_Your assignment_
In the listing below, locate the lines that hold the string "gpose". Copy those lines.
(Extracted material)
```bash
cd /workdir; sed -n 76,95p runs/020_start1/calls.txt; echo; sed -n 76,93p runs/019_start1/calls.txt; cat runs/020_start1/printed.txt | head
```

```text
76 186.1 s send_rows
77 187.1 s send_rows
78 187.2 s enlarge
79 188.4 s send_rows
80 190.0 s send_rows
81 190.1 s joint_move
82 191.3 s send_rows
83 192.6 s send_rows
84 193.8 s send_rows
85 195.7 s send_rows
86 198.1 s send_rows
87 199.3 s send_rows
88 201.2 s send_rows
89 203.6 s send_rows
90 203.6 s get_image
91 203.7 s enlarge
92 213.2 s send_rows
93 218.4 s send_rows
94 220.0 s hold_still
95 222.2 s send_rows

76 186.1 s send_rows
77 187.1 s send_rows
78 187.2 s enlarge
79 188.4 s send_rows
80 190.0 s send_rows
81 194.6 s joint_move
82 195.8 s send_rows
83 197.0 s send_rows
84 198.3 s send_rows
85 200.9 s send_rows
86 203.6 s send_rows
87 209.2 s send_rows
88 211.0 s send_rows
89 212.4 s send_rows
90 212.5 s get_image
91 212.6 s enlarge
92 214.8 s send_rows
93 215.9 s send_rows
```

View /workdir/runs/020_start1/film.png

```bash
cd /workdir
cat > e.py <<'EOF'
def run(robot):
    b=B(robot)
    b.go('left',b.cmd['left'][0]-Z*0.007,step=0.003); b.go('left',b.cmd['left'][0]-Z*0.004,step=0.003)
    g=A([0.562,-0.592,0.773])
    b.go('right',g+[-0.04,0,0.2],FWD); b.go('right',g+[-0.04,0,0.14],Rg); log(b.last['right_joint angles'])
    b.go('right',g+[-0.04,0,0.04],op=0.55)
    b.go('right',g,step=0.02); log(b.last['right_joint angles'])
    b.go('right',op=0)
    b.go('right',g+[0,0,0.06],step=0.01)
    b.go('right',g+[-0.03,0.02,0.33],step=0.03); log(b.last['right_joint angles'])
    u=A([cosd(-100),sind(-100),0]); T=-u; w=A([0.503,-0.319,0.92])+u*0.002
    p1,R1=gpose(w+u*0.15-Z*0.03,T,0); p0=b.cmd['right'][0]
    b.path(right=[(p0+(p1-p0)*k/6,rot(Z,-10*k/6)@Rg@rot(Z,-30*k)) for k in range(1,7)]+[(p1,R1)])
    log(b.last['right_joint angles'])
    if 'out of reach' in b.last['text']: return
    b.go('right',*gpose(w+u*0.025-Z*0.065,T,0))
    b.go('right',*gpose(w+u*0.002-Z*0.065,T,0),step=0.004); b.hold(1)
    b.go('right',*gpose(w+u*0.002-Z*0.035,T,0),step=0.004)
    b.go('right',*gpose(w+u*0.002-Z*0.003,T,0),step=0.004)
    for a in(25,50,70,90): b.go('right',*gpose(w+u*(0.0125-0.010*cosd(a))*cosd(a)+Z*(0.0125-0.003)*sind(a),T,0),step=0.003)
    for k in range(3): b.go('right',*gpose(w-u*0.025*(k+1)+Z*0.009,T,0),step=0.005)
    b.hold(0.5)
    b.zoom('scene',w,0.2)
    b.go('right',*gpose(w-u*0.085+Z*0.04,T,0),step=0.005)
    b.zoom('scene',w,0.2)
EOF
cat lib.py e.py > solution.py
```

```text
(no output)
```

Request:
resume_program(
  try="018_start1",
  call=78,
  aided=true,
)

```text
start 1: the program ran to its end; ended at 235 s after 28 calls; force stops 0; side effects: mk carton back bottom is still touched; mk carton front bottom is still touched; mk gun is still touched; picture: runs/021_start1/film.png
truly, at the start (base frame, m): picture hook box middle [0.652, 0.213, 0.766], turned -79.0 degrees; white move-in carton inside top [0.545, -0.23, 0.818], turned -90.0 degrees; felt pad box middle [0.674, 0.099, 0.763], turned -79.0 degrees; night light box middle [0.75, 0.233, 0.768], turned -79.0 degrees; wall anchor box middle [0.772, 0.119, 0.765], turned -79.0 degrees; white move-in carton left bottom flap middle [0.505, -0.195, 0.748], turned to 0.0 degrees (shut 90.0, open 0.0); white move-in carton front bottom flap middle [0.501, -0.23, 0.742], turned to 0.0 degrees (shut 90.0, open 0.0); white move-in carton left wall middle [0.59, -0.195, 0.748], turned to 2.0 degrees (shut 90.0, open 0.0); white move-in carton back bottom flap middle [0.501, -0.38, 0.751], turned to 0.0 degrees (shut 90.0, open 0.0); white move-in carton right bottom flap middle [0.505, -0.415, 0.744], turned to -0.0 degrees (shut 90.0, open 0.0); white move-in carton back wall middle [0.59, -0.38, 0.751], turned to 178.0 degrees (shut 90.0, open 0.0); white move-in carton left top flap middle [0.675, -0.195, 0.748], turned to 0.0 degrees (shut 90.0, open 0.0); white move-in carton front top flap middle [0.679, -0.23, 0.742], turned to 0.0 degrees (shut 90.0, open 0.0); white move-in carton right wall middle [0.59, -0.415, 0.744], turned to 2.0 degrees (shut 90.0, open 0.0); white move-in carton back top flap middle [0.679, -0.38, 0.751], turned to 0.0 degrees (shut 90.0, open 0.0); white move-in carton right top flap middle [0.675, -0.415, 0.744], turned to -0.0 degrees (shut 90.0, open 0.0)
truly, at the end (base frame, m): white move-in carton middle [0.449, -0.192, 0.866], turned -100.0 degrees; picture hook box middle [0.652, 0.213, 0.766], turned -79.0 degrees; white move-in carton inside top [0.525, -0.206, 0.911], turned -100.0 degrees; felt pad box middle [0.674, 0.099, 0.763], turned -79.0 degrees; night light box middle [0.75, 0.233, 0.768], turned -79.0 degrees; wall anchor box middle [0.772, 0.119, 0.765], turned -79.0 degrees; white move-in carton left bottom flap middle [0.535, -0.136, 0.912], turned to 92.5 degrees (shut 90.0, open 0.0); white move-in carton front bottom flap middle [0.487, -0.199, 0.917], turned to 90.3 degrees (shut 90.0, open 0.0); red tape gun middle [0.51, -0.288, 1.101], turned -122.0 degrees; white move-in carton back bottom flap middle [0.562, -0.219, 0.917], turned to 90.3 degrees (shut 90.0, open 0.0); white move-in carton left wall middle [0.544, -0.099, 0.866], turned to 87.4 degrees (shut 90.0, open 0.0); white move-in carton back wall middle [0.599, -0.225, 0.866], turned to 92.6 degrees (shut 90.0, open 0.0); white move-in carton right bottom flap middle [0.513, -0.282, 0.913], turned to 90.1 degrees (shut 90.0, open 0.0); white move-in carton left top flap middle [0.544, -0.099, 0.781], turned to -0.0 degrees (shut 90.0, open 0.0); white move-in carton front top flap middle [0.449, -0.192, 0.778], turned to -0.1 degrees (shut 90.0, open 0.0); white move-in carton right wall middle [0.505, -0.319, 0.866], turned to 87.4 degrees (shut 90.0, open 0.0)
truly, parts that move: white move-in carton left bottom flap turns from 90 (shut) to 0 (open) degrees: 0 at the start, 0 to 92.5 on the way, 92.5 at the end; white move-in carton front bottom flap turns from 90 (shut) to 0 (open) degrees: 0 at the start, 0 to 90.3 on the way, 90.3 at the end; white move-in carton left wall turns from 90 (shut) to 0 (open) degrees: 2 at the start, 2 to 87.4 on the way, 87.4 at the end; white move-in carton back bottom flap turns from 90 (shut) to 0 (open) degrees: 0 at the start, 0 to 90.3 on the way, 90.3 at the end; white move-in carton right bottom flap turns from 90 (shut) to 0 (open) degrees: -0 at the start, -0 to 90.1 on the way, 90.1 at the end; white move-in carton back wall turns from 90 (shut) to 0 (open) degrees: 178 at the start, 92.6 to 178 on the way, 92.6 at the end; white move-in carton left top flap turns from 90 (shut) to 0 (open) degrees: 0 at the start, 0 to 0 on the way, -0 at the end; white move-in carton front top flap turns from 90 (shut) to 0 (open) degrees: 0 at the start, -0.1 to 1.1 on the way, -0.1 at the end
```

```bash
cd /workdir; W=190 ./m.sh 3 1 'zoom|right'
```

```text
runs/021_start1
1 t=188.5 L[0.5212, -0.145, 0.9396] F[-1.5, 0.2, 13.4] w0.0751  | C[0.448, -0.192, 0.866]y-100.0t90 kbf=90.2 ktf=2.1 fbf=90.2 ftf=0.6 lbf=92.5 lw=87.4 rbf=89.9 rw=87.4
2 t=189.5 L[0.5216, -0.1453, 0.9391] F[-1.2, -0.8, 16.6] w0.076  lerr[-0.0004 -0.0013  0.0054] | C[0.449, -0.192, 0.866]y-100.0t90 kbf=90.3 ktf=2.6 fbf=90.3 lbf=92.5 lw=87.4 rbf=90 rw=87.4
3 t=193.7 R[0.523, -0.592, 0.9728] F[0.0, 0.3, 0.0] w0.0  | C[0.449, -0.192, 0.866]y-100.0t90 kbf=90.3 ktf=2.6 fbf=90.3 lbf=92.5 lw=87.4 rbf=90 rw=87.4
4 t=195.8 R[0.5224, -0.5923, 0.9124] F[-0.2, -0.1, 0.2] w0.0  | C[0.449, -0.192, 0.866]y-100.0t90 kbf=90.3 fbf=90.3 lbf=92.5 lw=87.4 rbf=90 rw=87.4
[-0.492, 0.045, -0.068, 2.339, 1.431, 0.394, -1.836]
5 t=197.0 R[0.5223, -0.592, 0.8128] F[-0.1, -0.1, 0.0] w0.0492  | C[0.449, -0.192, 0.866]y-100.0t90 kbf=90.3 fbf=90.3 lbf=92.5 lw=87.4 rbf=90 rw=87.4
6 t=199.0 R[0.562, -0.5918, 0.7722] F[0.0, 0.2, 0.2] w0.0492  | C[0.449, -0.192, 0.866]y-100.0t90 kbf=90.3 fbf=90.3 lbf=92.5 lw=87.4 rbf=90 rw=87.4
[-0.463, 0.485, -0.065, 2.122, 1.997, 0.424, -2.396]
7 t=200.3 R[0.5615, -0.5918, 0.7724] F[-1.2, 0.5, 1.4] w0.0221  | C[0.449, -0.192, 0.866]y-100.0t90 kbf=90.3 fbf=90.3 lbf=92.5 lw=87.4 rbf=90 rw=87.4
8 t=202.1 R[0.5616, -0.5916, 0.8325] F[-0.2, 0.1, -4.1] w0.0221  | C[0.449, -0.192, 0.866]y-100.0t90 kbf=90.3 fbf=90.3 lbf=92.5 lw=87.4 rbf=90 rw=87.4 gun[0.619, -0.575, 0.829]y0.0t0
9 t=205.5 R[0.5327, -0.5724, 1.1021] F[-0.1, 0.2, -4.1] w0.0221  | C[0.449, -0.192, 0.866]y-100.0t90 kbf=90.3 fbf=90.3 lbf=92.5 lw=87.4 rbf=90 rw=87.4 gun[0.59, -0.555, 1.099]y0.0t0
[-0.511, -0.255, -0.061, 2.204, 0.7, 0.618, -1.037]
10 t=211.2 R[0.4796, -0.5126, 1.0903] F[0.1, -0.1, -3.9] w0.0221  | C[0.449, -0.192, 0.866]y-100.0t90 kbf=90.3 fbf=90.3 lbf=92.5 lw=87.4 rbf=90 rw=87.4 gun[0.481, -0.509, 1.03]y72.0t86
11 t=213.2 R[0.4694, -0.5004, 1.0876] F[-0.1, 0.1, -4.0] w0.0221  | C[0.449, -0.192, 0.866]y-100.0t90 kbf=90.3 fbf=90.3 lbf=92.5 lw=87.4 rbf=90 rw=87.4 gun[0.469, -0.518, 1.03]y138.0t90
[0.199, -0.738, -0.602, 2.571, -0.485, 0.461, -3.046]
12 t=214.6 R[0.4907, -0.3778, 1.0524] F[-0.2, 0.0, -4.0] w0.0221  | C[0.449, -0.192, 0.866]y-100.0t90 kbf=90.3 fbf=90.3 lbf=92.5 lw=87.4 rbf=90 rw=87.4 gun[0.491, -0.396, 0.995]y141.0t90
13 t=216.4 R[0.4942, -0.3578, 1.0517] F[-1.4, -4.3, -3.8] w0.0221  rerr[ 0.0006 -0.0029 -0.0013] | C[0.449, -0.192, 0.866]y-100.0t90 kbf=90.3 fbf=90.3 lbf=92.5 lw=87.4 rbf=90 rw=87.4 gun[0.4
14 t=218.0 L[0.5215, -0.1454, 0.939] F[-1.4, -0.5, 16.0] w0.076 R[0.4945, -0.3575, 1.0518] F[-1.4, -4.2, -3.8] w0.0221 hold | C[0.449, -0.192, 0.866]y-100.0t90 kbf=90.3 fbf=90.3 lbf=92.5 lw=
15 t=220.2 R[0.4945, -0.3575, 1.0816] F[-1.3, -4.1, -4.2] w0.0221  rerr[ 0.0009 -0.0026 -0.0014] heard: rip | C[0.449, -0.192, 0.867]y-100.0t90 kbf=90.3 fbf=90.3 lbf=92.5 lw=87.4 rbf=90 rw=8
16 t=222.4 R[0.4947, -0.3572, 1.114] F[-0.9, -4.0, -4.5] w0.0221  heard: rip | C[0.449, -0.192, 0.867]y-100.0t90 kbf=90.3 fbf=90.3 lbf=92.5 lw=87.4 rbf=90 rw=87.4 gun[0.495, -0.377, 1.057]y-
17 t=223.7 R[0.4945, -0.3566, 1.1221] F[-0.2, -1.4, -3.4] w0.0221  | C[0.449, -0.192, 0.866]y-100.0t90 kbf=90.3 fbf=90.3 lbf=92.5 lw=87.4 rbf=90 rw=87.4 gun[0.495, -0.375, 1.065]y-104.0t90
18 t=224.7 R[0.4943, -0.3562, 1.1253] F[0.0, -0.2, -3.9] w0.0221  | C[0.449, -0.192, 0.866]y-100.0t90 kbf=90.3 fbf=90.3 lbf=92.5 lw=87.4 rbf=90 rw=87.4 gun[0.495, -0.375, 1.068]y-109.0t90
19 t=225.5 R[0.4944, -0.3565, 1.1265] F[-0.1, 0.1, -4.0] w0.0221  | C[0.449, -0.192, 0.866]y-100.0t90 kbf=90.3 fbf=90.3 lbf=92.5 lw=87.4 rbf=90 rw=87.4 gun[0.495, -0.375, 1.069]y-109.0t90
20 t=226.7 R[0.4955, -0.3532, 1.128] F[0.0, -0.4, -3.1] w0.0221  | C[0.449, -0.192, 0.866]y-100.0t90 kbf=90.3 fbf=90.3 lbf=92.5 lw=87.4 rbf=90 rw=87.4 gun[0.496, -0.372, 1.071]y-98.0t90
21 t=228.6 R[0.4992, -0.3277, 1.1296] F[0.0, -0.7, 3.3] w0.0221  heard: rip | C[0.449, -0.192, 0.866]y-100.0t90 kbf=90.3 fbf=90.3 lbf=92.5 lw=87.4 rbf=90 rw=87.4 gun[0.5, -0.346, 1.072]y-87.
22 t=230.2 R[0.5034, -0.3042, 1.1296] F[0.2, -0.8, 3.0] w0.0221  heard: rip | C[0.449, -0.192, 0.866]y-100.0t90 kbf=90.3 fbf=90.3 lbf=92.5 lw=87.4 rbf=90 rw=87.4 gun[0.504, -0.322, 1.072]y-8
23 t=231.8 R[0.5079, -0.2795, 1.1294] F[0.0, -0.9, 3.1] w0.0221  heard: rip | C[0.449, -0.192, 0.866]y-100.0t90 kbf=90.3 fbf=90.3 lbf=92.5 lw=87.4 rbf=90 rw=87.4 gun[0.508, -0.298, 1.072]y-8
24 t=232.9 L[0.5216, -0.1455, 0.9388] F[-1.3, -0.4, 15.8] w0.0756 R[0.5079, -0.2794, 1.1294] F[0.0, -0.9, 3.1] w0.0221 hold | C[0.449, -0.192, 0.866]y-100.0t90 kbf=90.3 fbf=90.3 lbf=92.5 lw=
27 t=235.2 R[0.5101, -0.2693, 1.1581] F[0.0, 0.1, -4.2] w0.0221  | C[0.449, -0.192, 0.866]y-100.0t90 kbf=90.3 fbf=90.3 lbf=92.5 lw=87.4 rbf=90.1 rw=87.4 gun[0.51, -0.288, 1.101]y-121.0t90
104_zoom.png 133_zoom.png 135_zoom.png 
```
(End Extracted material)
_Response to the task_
    p1,R1=gpose(w+u*0.15-Z*0.03,T,0); p0=b.cmd['right'][0]
    b.go('right',*gpose(w+u*0.025-Z*0.065,T,0))
    b.go('right',*gpose(w+u*0.002-Z*0.065,T,0),step=0.004); b.hold(1)
    b.go('right',*gpose(w+u*0.002-Z*0.035,T,0),step=0.004)
    b.go('right',*gpose(w+u*0.002-Z*0.003,T,0),step=0.004)
    for a in(25,50,70,90): b.go('right',*gpose(w+u*(0.0125-0.010*cosd(a))*cosd(a)+Z*(0.0125-0.003)*sind(a),T,0),step=0.003)
    for k in range(3): b.go('right',*gpose(w-u*0.025*(k+1)+Z*0.009,T,0),step=0.005)
    b.go('right',*gpose(w-u*0.085+Z*0.04,T,0),step=0.005)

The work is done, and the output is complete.